Não sei ao certo em que
momento o silêncio tomou conta de nós. Talvez tenha sido em alguma manhã comum,
enquanto o café esfriava na mesa e os olhos se desviavam, buscando refúgios
invisíveis.
O amor, que antes pulsava
nos gestos pequenos, agora parecia um eco distante de algo que fomos - ou
sonhamos ser.
Ela - a pessoa que
compartilhou comigo tantas estações - mudou. Ou talvez tenha sido eu quem mudou
primeiro, esperando constância onde só havia movimento. Passávamos um pelo
outro como se habitássemos cidades distintas, ainda que sob o mesmo teto.
Havia uma frieza, sim.
Mas não aquela dos vilões das histórias. Era a frieza de quem tenta sobreviver à
afetos que já não aquecem, de quem endurece os gestos para não ferir mais - nem
se deixar ferir.
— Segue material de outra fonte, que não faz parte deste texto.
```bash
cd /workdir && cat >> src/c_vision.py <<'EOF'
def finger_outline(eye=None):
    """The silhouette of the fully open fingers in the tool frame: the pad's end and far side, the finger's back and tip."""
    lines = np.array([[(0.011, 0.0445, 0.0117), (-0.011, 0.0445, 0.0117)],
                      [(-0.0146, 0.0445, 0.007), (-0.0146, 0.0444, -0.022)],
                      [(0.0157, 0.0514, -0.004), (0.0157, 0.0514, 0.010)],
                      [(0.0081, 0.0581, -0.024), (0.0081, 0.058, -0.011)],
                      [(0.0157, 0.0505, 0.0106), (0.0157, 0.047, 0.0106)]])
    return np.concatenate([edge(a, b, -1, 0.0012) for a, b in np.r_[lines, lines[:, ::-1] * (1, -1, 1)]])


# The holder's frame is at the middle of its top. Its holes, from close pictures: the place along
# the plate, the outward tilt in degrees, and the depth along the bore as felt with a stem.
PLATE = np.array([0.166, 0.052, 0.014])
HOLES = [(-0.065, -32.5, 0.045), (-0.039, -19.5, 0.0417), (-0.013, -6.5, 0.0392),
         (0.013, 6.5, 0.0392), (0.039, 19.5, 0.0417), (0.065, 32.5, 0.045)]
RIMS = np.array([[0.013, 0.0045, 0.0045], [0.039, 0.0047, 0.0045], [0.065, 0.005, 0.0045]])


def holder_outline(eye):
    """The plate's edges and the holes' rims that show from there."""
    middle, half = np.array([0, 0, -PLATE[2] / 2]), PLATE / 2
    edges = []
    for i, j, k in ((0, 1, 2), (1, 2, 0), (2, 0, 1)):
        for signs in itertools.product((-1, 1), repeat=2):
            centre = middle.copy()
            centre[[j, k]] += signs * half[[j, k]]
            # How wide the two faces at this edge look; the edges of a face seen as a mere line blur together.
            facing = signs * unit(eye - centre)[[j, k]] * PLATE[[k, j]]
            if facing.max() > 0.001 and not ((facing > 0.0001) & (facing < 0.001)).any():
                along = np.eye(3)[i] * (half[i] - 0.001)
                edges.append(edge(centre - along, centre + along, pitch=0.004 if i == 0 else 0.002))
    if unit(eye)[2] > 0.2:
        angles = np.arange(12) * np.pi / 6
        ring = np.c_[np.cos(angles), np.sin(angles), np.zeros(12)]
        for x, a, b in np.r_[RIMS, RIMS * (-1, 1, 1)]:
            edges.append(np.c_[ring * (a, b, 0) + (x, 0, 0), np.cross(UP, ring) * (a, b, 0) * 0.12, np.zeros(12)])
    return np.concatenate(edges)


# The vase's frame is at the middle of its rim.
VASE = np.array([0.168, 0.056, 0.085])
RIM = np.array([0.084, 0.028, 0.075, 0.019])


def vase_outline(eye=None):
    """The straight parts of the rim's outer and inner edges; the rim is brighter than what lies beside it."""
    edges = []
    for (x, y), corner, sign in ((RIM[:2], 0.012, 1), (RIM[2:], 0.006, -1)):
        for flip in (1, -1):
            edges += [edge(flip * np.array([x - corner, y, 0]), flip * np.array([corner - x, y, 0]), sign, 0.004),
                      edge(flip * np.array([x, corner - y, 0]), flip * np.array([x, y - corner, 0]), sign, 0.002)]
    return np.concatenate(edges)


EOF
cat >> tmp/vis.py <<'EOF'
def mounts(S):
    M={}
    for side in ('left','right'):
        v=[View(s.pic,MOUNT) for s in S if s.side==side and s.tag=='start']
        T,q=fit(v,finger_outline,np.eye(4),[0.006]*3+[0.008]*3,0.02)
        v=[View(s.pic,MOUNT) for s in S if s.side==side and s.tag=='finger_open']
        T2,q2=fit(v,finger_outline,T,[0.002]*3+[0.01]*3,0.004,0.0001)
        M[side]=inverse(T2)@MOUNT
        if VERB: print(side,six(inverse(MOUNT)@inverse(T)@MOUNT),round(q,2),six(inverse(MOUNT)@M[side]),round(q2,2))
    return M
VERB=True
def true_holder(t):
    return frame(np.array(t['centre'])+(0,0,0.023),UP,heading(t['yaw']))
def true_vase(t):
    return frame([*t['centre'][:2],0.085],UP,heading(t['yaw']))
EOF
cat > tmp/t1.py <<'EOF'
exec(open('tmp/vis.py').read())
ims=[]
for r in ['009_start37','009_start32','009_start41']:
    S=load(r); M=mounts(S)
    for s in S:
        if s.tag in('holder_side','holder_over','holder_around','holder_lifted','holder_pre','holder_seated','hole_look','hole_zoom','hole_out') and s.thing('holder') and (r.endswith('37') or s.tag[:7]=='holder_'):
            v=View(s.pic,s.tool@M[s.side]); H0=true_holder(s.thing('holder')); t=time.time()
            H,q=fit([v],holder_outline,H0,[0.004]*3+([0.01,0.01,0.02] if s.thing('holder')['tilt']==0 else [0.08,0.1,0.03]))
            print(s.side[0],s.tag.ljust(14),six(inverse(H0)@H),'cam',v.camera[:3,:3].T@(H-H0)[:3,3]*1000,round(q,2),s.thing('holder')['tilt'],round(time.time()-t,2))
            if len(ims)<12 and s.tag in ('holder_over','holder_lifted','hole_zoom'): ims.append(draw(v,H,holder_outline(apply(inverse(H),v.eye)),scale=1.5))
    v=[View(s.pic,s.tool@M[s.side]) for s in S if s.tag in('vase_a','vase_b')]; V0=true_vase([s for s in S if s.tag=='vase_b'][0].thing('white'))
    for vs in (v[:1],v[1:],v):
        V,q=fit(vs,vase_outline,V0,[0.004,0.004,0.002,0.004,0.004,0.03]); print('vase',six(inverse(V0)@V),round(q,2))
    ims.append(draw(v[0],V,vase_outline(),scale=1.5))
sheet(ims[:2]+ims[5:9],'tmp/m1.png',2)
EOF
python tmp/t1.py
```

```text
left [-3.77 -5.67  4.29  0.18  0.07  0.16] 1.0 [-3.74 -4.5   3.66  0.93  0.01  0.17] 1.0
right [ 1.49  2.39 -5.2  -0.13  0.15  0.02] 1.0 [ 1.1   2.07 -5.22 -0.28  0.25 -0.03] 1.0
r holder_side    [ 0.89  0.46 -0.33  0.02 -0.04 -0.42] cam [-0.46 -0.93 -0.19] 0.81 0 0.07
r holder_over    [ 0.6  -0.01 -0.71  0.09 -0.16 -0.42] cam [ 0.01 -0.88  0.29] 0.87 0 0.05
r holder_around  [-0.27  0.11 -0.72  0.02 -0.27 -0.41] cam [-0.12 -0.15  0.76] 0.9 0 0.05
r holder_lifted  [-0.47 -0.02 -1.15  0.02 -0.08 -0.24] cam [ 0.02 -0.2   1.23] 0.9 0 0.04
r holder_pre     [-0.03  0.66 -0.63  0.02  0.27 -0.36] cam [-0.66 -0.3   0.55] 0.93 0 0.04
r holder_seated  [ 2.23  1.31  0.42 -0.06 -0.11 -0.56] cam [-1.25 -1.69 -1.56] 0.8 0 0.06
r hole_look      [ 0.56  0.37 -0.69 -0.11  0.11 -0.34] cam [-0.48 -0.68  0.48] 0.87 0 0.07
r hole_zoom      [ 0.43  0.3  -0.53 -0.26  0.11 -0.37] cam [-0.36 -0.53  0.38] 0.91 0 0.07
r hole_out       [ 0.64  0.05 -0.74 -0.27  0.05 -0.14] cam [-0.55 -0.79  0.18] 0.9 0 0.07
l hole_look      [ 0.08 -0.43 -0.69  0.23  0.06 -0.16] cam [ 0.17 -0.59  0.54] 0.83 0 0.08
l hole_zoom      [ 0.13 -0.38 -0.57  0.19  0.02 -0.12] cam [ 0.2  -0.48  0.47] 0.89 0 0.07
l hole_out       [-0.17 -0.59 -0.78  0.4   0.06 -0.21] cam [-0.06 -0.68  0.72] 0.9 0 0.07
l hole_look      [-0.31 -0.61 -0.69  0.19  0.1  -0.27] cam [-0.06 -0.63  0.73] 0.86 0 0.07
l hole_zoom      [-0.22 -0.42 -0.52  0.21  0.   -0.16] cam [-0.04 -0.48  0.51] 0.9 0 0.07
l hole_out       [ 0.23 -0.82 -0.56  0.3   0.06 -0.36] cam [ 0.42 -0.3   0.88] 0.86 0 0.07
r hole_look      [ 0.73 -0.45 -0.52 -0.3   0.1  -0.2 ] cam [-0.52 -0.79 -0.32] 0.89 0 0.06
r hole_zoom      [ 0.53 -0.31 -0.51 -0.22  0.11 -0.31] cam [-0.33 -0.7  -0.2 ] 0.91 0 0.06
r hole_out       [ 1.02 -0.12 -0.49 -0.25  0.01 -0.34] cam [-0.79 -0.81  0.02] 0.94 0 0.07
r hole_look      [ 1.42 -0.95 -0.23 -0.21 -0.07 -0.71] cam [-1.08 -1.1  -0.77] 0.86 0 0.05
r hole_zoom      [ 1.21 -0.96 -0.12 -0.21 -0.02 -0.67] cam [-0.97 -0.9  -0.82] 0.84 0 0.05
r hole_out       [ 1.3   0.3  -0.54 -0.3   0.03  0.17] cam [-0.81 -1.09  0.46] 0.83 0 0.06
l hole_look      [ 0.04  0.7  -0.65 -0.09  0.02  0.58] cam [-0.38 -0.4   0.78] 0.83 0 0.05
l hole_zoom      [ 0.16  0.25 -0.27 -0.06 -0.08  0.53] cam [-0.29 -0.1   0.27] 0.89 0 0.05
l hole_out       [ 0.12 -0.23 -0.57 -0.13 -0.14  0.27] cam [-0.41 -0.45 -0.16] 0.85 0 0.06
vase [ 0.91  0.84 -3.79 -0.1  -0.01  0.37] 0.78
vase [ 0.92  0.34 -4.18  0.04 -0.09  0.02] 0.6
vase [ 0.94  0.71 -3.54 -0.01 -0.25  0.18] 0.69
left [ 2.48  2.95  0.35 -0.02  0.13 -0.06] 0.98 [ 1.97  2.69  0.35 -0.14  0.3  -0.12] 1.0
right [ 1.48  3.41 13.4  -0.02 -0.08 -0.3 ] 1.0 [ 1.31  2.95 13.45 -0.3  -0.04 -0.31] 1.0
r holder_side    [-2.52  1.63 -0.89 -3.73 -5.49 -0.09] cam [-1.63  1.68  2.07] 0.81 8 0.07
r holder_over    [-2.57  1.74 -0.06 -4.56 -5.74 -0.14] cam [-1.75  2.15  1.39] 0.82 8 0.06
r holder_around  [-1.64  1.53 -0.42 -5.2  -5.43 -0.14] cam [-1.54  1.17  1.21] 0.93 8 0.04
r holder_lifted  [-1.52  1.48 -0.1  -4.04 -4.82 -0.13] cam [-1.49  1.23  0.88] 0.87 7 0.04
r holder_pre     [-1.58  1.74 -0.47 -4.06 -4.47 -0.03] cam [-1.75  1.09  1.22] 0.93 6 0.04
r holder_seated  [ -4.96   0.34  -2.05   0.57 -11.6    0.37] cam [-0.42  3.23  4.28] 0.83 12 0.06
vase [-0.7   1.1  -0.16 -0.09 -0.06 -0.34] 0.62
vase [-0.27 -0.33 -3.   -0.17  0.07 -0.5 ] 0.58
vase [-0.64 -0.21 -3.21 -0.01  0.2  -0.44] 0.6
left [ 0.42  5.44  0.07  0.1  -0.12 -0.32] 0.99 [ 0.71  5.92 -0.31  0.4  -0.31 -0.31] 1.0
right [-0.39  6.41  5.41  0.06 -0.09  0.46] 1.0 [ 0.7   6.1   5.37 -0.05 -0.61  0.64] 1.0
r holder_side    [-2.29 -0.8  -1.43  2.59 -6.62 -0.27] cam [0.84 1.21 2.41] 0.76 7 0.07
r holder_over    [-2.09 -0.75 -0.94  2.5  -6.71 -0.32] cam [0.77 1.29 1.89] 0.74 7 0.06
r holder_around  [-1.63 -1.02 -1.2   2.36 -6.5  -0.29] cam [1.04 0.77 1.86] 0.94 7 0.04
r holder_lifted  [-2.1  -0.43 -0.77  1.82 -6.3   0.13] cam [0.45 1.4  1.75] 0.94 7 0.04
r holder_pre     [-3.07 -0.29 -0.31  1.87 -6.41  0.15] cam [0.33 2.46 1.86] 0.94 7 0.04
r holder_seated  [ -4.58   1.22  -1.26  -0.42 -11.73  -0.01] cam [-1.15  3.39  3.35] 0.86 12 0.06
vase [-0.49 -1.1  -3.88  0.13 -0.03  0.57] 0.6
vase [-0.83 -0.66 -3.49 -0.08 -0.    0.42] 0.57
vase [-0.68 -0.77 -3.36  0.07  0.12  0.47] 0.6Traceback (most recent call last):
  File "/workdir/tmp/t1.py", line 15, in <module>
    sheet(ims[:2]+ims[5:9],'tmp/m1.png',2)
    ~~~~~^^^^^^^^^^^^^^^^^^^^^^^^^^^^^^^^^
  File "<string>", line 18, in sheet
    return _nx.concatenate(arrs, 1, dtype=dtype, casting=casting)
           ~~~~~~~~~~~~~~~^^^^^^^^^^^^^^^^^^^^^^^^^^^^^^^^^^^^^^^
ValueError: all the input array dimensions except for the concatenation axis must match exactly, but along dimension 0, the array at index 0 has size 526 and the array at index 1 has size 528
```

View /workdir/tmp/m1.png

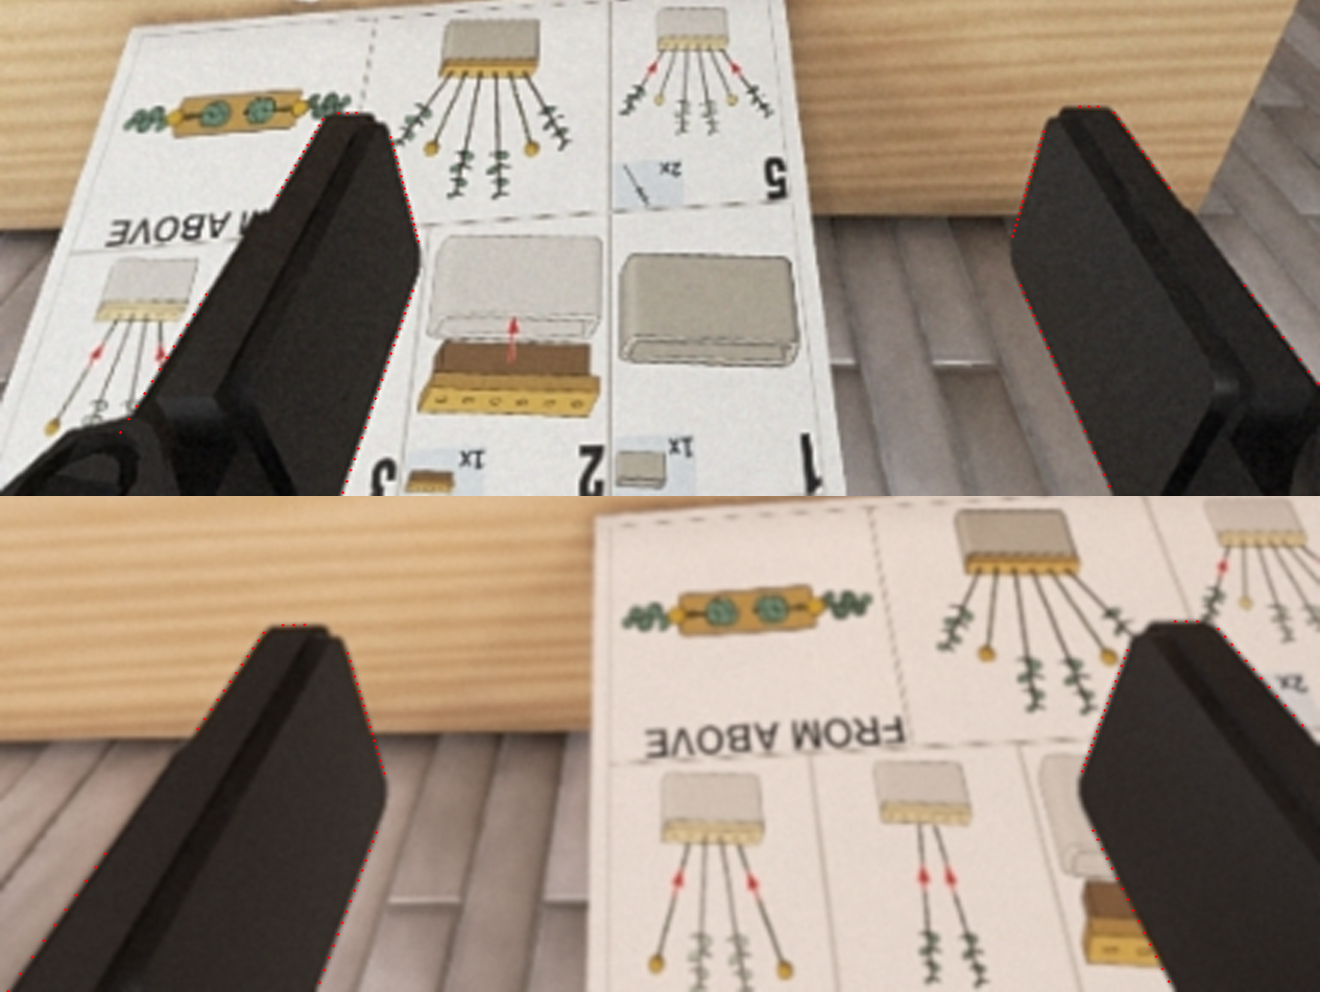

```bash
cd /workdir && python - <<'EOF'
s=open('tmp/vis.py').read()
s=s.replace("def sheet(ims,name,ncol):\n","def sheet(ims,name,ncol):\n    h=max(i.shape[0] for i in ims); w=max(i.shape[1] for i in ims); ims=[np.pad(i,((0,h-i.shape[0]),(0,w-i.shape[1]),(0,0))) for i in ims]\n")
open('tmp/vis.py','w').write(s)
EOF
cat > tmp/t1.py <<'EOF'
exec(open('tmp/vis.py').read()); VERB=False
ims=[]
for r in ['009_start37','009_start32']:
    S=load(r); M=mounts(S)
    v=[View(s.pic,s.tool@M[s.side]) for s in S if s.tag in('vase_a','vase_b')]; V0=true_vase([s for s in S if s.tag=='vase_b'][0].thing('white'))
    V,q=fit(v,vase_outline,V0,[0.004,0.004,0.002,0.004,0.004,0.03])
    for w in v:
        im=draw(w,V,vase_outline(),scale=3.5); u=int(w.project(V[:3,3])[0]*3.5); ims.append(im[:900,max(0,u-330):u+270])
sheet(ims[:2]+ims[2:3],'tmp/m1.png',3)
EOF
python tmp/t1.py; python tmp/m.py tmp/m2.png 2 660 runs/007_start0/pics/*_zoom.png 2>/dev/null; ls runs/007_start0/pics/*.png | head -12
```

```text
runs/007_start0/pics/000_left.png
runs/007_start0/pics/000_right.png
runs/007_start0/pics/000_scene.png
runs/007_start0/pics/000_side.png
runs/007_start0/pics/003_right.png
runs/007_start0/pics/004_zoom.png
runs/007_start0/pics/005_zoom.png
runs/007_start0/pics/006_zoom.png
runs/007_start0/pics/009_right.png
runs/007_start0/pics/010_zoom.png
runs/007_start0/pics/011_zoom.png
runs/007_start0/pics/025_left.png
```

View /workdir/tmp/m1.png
E eu, no meu orgulho e apego, confundi isso com abandono.
No início, tentei
entender. Cada silêncio, cada palavra não dita, parecia esconder significados
que eu me esforçava para decifrar. Perguntei-me se havia feito algo errado, se
havia falhado em ser abrigo, presença, ternura.
Mas percebi que a vida é
feita também de distâncias involuntárias, e nem sempre o que se rompe tem
culpados.
Ela não me devia
constância. Ninguém deve. O que antes foi afeto sincero, talvez tenha apenas
seguido seu curso natural - como um rio que muda a rota com o tempo, sem
violência, apenas porque é da natureza da água buscar outros caminhos.
Ainda assim, doía. Doía à
ausência nos olhos dela, a falta de resposta nos toques, a maneira como as
palavras dela, antes cheias de música, tornaram-se pausadas, econômicas. Era
como se ela estivesse partindo aos poucos, em silêncio - e eu ficava para trás,
tentando segurar o que já não me cabia.
Houve noites em que me
peguei olhando para o teto, buscando respostas nas sombras. Perguntava-me se o
amor tinha prazo, se a ternura poderia morrer de cansaço. E me assustava a
possibilidade de que sim - de que o que nos une possa, um dia, simplesmente
cessar.
Não à odiei. Nem poderia.
O que senti foi algo mais confuso: um misto de tristeza e admiração, uma espécie
de luto por tudo que fomos. Havia força nela, uma firmeza que eu não
compreendia, e que às vezes me feria - não por maldade, mas porque me lembrava
da minha própria fragilidade.
Aos poucos, fui
compreendendo que o amor não é posse. Que insistir em prender alguém que já
partiu por dentro é também uma forma de violência. E que, se há algo de digno
na dor, é aprender a deixá-la seguir.
Naquela manhã, quando ela
enfim partiu - levando apenas o essencial e deixando um perfume leve no ar - eu
não disse nada. Observei a porta se fechar com suavidade, como se ela soubesse
que já havia se despedido muito antes, em gestos imperceptíveis.
Sentei-me no sofá vazio.
O silêncio era agora completo, mas, estranhamente, já não parecia hostil. Era o
silêncio de algo que se conclui, que chega ao fim sem alarde. E eu, pela
primeira vez, não lutei contra ele.
Não há heroísmo no
sofrimento. Há, talvez, aprendizado. Ela foi uma presença marcante, e disso não
duvido. Trouxe luz, trouxe sombra - e, sobretudo, espelhos. Através dela, vi o
melhor e o pior de mim mesmo. E por isso, apesar da dor, sou grato.
Agora, sigo. Com as cicatrizes que me lembram do que vivi, mas também com a leveza de quem aprendeu que amar não é reter. É permitir. Permitir que o outro exista, mude, parta - e que, mesmo assim, algo de verdadeiro permaneça em nós.